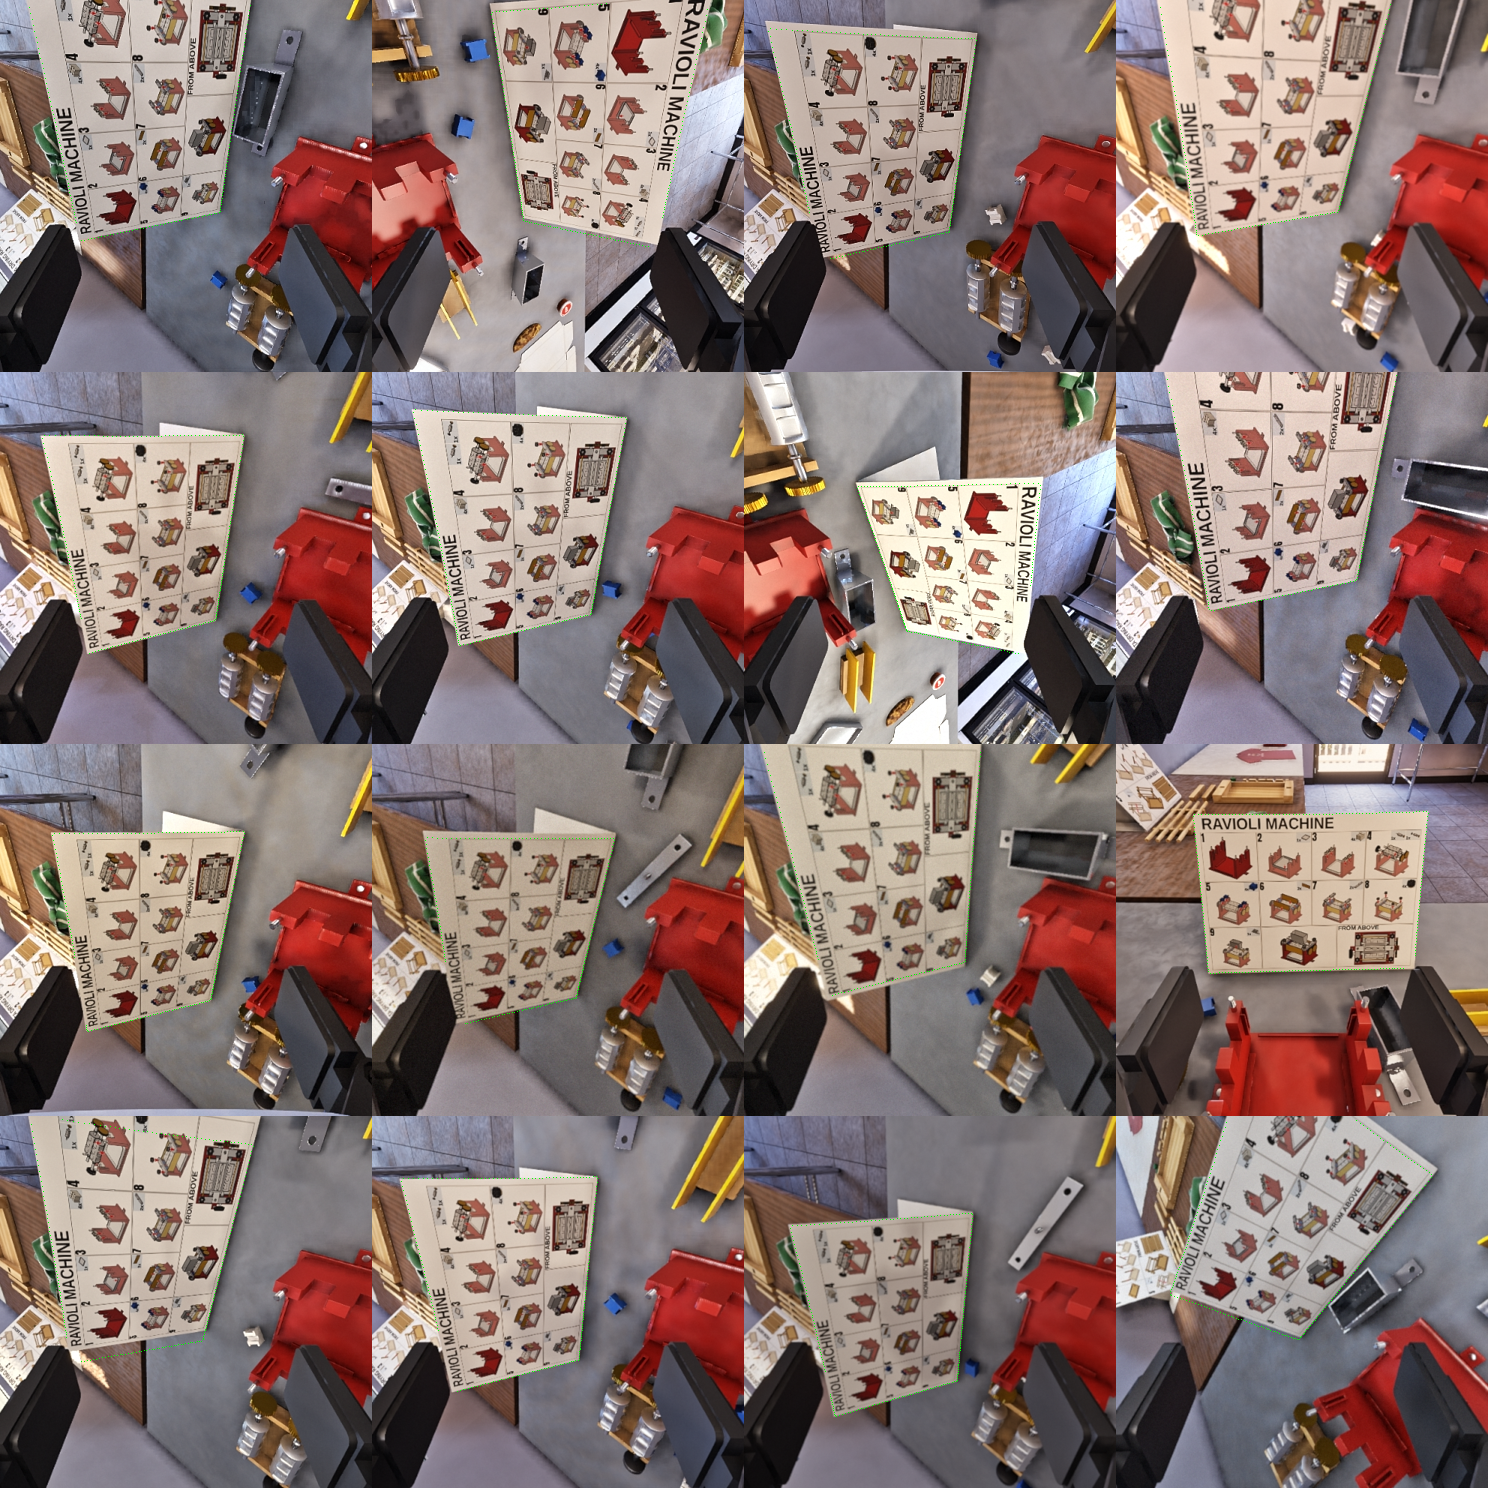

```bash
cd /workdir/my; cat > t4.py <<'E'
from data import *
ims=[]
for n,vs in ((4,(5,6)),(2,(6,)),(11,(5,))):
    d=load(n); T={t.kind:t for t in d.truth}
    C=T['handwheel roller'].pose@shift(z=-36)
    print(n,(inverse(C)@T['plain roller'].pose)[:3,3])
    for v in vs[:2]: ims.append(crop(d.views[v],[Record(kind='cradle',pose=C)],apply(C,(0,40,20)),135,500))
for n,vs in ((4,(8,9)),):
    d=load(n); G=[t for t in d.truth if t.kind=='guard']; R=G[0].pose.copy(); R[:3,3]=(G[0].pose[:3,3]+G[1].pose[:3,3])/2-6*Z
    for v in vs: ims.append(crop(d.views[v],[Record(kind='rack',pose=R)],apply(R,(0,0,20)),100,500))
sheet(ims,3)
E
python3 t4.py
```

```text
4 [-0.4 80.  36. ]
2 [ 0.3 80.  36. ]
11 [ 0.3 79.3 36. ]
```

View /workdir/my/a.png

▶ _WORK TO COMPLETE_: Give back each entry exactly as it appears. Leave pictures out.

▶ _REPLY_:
```bash
cd /workdir/my; cat > t4.py <<'E'
from data import *
ims=[]
for n,vs in ((4,(5,6)),(2,(6,)),(11,(5,))):
    d=load(n); T={t.kind:t for t in d.truth}
    C=T['handwheel roller'].pose@shift(z=-36)
    print(n,(inverse(C)@T['plain roller'].pose)[:3,3])
    for v in vs[:2]: ims.append(crop(d.views[v],[Record(kind='cradle',pose=C)],apply(C,(0,40,20)),135,500))
for n,vs in ((4,(8,9)),):
    d=load(n); G=[t for t in d.truth if t.kind=='guard']; R=G[0].pose.copy(); R[:3,3]=(G[0].pose[:3,3]+G[1].pose[:3,3])/2-6*Z
    for v in vs: ims.append(crop(d.views[v],[Record(kind='rack',pose=R)],apply(R,(0,0,20)),100,500))
sheet(ims,3)
E
python3 t4.py
```

```text
4 [-0.4 80.  36. ]
2 [ 0.3 80.  36. ]
11 [ 0.3 79.3 36. ]
```

View /workdir/my/a.png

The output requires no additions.